Democrazia fragile

Democrazia fragile La verità non esiste più. Esistono le versioni, quelle ufficiali, quelle di parte e quelle verosimili cui si aggiungono i vari complottismi. Impossibile tornare a una dialettica che faccia della politica il luogo di confronto tra opinioni diverse, per la ricerca del bene comune

Occidente sull’orlo di una crisi di nervi. Dopo l’attentato a Donald Trump di sabato scorso (cfr pag. 9 edizione cartacea) il mondo si sente più vulnerabile. Sarebbe bastato poco, un centimetro o forse meno, e ora saremmo qui a descrivere un’altra realtà. La campagna elettorale in vista delle presidenziali americane sta facendo molti feriti. Le democrazie occidentali appaiono in affanno.

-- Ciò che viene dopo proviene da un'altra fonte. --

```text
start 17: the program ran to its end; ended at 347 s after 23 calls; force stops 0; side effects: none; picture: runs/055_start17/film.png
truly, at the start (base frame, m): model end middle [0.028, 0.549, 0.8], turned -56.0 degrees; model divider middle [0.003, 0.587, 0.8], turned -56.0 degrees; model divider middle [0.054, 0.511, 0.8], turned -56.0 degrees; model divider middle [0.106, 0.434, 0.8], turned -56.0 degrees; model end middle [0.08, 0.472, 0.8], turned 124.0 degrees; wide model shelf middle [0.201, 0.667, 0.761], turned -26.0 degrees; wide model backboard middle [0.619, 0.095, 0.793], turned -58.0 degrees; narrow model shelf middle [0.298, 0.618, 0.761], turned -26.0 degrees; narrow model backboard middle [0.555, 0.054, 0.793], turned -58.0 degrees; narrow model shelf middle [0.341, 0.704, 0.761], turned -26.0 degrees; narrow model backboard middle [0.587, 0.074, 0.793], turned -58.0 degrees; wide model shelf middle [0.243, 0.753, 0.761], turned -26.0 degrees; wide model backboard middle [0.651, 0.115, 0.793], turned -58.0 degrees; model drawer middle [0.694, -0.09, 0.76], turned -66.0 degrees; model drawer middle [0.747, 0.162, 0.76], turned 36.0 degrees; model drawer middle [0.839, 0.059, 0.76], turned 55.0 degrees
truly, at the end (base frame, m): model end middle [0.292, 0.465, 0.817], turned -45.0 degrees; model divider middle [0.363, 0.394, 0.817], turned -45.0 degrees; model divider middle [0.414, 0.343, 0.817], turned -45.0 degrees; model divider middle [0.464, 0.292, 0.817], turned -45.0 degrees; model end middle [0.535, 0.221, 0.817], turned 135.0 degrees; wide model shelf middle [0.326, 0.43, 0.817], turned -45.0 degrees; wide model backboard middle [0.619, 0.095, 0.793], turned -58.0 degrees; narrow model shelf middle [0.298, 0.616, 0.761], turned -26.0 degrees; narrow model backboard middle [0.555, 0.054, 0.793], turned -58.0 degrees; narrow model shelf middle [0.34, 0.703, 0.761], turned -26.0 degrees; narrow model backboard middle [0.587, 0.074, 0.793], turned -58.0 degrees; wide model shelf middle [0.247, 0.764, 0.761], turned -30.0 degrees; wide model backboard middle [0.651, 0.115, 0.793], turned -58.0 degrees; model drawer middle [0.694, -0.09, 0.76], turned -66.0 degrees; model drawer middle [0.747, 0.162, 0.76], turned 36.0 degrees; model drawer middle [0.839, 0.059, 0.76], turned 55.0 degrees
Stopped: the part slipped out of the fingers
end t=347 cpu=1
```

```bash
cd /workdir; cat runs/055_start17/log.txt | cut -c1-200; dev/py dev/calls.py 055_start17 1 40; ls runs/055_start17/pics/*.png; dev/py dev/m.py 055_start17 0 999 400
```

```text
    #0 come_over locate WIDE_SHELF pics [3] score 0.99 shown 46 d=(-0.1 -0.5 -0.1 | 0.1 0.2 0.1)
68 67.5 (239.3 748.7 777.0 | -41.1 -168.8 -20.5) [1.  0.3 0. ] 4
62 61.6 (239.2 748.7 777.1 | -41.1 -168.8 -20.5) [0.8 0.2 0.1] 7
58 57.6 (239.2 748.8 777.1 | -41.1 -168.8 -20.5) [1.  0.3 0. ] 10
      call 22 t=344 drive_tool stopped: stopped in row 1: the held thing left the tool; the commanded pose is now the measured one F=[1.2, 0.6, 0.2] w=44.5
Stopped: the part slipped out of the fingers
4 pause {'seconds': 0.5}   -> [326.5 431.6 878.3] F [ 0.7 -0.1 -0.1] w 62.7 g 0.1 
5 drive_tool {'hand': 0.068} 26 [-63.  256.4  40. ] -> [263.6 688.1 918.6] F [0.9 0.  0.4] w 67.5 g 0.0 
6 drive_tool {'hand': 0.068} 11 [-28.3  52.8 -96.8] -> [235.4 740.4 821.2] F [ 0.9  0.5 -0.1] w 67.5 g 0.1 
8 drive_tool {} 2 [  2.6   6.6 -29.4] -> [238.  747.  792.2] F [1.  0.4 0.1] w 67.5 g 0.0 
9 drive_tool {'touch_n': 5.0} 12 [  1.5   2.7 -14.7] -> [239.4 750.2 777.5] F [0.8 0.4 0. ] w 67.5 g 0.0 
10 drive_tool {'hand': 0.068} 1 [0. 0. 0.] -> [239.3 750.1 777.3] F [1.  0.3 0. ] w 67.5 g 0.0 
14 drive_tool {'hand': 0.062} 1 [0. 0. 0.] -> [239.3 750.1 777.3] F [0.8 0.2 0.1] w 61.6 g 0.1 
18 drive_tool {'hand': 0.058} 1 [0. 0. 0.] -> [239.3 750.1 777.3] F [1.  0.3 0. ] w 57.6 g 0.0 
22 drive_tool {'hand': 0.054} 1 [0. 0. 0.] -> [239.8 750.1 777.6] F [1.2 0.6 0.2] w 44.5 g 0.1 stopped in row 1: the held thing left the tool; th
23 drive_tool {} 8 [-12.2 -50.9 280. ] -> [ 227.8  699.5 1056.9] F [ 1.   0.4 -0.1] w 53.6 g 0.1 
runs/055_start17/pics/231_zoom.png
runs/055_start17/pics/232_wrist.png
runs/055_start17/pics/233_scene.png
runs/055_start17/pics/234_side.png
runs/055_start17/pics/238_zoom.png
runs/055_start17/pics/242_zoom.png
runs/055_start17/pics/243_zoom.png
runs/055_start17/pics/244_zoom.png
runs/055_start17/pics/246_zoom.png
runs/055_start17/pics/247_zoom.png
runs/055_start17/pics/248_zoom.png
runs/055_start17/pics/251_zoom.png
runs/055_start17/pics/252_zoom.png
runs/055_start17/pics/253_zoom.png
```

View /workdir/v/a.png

L’ondata di populismo non ha ancora esaurito i suoi effetti. La guerra in corso da oltre due anni nel cuore dell’Europa dopo l’invasione dell’Ucraina da parte della Russia ha mostrato quanto fragile sia l’equilibrio sul quale si gioca la nostra convivenza continentale. Dalle nostre latitudini abbiamo sempre guardato agli Usa come alla patria della democrazia. Un Paese potente e forte, capace di alternare maggioranze senza che si scalfisse e si mettesse mai in discussione l’impianto democratico. Dopo l’assalto al Campidoglio del 6 gennaio 2021 qualcosa è cambiato. Anche la delegittimazione dell’elezione di Joe Biden ha avuto contorni inquietanti.

In seguito lo scontro si è allargato ancor di più. La politica assume ogni giorno toni violenti, con un gergo che mai avevamo ascoltato. Gli avversari sono diventati nemici e la battaglia politica si polarizza non solo in schieramenti, ma su vere e proprie barricate.

Andrea Lavazza, su Avvenire di martedì scorso, parla di virus del sospetto. Dietro a ogni fatto, a ogni nuovo avvenimento si pensa sempre si possa celare altro. La verità non esiste più. Esistono le versioni, quelle ufficiali, quelle di parte e quelle verosimili cui si aggiungono i vari complottismi. Impossibile tornare a una dialettica che faccia della politica il luogo di confronto tra opinioni diverse, per la ricerca del bene comune.

«La violenza chiama altra violenza», sostiene Paola Binetti sempre su Avvenire del 16 luglio. I fatti di questi ultimi tempi lo mostrano con chiarezza. Invece della moderazione, che invoca l’opinionista, si assiste a una scomunica reciproca e continua che sacrifica la virtù della mediazione sull’altare dell’affermazione degli amici della propria parte, a qualunque costo.

Non si vede via di uscita. Di speranza nessuno parla, né Biden né Trump.

Invece ci vorrebbe un po’ di speranza, a cominciare dai toni. Ne ha bisogno l’America per affrontare le elezioni in un clima meno avvelenato. E ne ha bisogno l’Occidente, che si è sempre ispirato al modello Usa, come faro di democrazia. Dimostrerà di esserlo anche in questi tempi inquieti?